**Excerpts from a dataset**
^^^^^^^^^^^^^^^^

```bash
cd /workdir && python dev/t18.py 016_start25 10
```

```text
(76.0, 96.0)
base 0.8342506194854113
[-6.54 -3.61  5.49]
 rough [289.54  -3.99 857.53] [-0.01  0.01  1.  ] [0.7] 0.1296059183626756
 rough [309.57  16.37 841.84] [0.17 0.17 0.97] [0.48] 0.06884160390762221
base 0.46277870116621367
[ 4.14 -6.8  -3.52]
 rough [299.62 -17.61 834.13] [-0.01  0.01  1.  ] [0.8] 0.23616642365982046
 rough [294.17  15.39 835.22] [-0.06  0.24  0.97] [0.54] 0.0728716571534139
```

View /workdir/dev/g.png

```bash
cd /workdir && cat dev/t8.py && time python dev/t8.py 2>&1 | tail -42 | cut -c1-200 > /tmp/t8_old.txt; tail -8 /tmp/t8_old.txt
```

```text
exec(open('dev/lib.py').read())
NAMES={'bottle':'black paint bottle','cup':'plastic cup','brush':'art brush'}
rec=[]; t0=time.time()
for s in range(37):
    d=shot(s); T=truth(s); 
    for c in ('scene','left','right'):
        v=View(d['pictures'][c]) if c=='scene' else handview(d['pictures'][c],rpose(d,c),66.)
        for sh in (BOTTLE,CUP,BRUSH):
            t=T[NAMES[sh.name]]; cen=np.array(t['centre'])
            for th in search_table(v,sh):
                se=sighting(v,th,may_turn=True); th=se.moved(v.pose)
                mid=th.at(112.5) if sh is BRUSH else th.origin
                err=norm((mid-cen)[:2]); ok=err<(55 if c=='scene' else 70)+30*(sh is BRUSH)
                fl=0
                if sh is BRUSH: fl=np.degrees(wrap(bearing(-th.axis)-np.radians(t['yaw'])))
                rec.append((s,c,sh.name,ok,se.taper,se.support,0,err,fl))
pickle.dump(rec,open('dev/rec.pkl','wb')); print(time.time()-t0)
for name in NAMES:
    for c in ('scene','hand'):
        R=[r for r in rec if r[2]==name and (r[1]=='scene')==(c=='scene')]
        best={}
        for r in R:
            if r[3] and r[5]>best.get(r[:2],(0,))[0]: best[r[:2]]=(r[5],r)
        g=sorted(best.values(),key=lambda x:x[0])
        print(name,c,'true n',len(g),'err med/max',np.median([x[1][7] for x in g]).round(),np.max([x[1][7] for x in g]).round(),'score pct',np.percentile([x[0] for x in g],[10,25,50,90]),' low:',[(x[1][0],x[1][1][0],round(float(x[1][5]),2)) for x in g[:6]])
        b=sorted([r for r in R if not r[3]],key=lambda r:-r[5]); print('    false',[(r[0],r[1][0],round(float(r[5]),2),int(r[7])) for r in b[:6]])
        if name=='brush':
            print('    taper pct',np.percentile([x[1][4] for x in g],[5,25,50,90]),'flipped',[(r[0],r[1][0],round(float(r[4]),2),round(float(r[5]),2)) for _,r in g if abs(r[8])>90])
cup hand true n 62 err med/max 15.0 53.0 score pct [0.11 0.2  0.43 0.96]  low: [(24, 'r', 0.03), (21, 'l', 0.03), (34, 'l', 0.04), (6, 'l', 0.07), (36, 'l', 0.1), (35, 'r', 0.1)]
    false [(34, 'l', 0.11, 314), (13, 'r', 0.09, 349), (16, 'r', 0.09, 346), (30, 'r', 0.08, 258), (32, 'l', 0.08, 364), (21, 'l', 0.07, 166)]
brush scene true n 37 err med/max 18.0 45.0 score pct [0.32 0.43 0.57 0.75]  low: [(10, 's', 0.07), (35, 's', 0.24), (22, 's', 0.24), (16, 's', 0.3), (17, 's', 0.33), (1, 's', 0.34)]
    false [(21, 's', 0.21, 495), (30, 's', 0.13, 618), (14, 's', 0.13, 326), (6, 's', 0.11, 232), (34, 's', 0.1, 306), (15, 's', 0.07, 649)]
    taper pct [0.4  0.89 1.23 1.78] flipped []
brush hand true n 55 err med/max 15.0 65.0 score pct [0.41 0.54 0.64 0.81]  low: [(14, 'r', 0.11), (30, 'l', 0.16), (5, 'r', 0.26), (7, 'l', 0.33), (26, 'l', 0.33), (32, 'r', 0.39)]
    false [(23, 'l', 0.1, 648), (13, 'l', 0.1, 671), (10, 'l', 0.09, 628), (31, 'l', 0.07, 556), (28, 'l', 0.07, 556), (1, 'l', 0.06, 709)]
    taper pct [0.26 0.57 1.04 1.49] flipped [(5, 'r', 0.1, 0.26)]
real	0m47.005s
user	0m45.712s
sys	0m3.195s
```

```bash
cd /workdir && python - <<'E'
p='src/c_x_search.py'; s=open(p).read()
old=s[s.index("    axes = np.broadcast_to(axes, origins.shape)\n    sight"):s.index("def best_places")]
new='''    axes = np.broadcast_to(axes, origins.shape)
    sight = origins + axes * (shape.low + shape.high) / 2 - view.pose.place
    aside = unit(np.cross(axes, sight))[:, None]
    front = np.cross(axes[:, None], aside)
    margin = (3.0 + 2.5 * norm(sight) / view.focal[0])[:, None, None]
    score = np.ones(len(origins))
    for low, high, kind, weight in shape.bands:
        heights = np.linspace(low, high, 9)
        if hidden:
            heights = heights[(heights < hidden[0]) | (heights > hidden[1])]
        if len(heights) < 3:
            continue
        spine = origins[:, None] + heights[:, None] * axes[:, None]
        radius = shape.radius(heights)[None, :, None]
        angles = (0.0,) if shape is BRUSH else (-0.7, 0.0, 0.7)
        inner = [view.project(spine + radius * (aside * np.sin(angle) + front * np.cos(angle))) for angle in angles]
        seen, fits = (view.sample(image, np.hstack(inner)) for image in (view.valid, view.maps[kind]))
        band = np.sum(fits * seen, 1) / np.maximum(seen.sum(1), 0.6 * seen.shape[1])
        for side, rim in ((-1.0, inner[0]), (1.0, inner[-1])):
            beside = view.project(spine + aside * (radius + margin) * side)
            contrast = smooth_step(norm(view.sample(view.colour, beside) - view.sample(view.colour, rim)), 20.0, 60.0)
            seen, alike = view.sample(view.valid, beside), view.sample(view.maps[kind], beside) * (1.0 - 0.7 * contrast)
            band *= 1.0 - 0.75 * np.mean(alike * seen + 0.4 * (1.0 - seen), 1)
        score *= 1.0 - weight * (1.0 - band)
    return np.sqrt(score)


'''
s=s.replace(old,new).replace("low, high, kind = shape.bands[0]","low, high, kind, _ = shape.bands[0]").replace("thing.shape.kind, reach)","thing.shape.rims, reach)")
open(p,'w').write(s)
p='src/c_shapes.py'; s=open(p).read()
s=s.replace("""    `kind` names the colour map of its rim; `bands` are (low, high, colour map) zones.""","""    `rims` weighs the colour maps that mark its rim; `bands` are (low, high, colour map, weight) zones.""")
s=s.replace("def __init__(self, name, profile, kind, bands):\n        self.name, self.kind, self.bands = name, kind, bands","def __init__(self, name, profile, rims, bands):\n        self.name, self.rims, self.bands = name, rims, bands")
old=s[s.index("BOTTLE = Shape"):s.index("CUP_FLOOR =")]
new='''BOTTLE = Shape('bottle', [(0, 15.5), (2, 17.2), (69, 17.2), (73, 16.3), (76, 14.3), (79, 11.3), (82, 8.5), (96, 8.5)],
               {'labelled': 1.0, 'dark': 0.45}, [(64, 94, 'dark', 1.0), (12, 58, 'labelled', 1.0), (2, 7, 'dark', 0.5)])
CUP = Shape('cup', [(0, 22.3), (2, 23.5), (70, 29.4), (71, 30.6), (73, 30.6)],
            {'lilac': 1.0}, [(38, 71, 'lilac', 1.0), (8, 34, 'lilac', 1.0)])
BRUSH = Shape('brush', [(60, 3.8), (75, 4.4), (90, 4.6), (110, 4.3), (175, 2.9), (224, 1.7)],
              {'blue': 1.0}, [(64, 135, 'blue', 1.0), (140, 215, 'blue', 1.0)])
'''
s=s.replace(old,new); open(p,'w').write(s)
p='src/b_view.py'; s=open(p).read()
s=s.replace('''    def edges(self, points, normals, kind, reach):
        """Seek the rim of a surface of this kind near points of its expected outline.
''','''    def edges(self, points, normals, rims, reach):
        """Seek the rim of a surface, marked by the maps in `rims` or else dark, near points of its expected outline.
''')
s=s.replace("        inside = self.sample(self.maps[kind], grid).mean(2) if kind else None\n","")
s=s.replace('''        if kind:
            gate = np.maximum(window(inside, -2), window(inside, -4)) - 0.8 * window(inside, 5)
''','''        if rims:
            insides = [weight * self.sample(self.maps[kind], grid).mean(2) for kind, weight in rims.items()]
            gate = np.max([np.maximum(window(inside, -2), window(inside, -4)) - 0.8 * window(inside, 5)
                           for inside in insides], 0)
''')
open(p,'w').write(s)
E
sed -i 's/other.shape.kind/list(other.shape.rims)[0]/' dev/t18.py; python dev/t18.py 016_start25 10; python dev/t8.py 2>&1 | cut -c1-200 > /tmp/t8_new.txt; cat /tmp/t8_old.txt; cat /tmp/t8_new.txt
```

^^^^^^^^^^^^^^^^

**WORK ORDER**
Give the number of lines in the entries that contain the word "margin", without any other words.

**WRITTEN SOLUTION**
2